“We have another one,” Jan pronounced, his even-toned voice changing in pitch when his eye caught the name of the writer on the query letter.
“Bring it here.”
In trim black slacks and a gray silk shirt, Jan strode across the Persian rug and set the unbound manuscript on the Editor’s desk. With unusual reluctance, he still held the query letter.
“The letter, too, Jan.”
Jan nodded, aware that the Editor was mainly interested in the query letter. He wasn’t Editor with a capital “E” by reading every manuscript from first to last page to determine its acceptability. He had the ability to discern a writer’s quality and the story’s strength by just a few paragraphs in the query. The man could cut through volumes of submissions a day. The ones that didn’t meet his standards he handed back to Jan to shred.
Awkwardly, Jan put the letter on the desk. Heat spiraled up his body.
“Why put the letter there and not on the manuscript as instructed?” The Editor’s voice was calm, unperturbed, but curious.
In a nervous gesture he’d managed to control for fifteen years, Jan rolled his shoulders forward. “I thought you might want to read this one.” He could not look the Editor in the eye.
“And why is that?”
Jan knew his suggestion went completely against procedure. “I know some of what’s written. It’s good.”
The Editor rolled his desk chair back and rested his arms on the armrests. He’d already rolled his sleeves up to the elbow, the only sign of the stress the Editor felt in making his decisions. But the best is what he wanted.

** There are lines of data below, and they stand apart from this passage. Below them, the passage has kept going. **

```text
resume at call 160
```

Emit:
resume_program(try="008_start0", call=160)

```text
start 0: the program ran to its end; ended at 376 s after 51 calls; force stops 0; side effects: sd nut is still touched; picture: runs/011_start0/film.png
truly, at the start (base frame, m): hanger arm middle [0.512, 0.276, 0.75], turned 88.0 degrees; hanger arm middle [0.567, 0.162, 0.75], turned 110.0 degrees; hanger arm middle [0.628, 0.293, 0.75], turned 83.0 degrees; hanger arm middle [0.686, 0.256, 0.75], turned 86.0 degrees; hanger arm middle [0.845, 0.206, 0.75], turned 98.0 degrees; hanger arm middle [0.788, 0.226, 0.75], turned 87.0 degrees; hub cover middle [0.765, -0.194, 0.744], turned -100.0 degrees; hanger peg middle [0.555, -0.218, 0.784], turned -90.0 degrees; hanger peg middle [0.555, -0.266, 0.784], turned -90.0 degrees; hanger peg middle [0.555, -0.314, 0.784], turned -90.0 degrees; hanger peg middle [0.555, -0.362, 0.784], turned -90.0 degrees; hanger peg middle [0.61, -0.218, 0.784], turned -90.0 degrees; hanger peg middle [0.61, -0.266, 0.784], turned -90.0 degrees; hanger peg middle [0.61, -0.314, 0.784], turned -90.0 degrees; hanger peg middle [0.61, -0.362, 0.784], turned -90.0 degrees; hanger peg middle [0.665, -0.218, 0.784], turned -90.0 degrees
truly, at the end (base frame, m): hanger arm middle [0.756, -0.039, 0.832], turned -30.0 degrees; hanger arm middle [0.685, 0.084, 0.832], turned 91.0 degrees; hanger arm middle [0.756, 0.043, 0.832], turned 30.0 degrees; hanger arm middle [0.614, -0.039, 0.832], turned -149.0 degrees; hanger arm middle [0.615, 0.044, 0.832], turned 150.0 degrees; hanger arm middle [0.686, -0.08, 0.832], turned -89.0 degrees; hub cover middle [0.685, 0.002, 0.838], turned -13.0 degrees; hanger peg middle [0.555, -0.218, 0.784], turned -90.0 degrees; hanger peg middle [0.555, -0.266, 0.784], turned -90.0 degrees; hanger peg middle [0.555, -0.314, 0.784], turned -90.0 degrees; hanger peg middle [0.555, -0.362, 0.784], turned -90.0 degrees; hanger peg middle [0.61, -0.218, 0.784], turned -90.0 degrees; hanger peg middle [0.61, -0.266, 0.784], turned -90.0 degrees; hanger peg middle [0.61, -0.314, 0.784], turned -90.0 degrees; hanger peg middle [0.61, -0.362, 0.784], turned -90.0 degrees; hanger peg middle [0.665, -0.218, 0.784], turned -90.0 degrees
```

Jan understood and admired that, and loved working under such prestige, but the writer of this manuscript was his little sister. . . .who tried so hard. Glancing up at the Editor, who watched him intently, Jan worried he’d just risked his job. Then he felt shame to worry about himself when his sister’s future was at stake, her very heart and soul. The rejection would be unbearable, the reason he normally tried not to see names as he shredded.
“I enjoy a rest now and again. Go ahead, read me the parts you want me to hear.”
“Really?” Jan croaked. Picking up the stack of paper, he flipped through until he found the good parts. “Here’s one.” He cleared his throat.
Bethany returned home from her humanitarian trip simply exhausted. She unwound her long, blond hair from its chignon and splayed her locks like a silk throw over the couch. Her arms lay gracefully limp and she let her head fall back, smiling at all she’d done.
She’d taught music for two years at the Afghan School for Girls under constant threat of bombardment.
She’d spent two more years helping the widowed women regain financial security during wartime. She even learned to shoot a pistol like a sharpshooter!
“She’s quite the character,” the Editor injected.
“Quite,” Jan agreed, taking his comment as encouragement.
She succeeded in raising two thousand dollars for the campaign to Go Green in Blaine, Idaho.
In the blistering heat of the African desert, she and four others fed two thousand people in one day.
Jan looked up to gauge the Editor’s reaction, but there was deep sadness etched in the lines around his eyes, and grief tightened around his mouth.
“She’s my sister,” Jan said at last.
The Editor reached for the query letter, held it, and then looked at Jan. “There’s only one way to be the best, and that’s by the endorsement of my perfect Son who turns every manuscript into a glorious novel. Without this transformation, every manuscript falls incredibly short of my high standards.”
The Editor nudged the stack of paper toward Jan.
“But consider the hard work. Her manuscript is a monument to good deeds.”
“Without My Son’s name on her manuscript, written with the ink of blood on one’s heart, building a monument of good deeds is like building the tower of Babel to reach heaven.”
Jan snatched up his sister’s manuscript and stalked down the long carpet. When he got to the doors, two men emerged from the sides and crossed shining spears, blocking him.
“I caused you to notice her name,” the Editor spoke. “You need to shred her manuscript because it’s not finished, and you’re due for a vacation.”
“I’m not the ogre it seems at times. Meditate on this, Jan, before you return to serve Me.”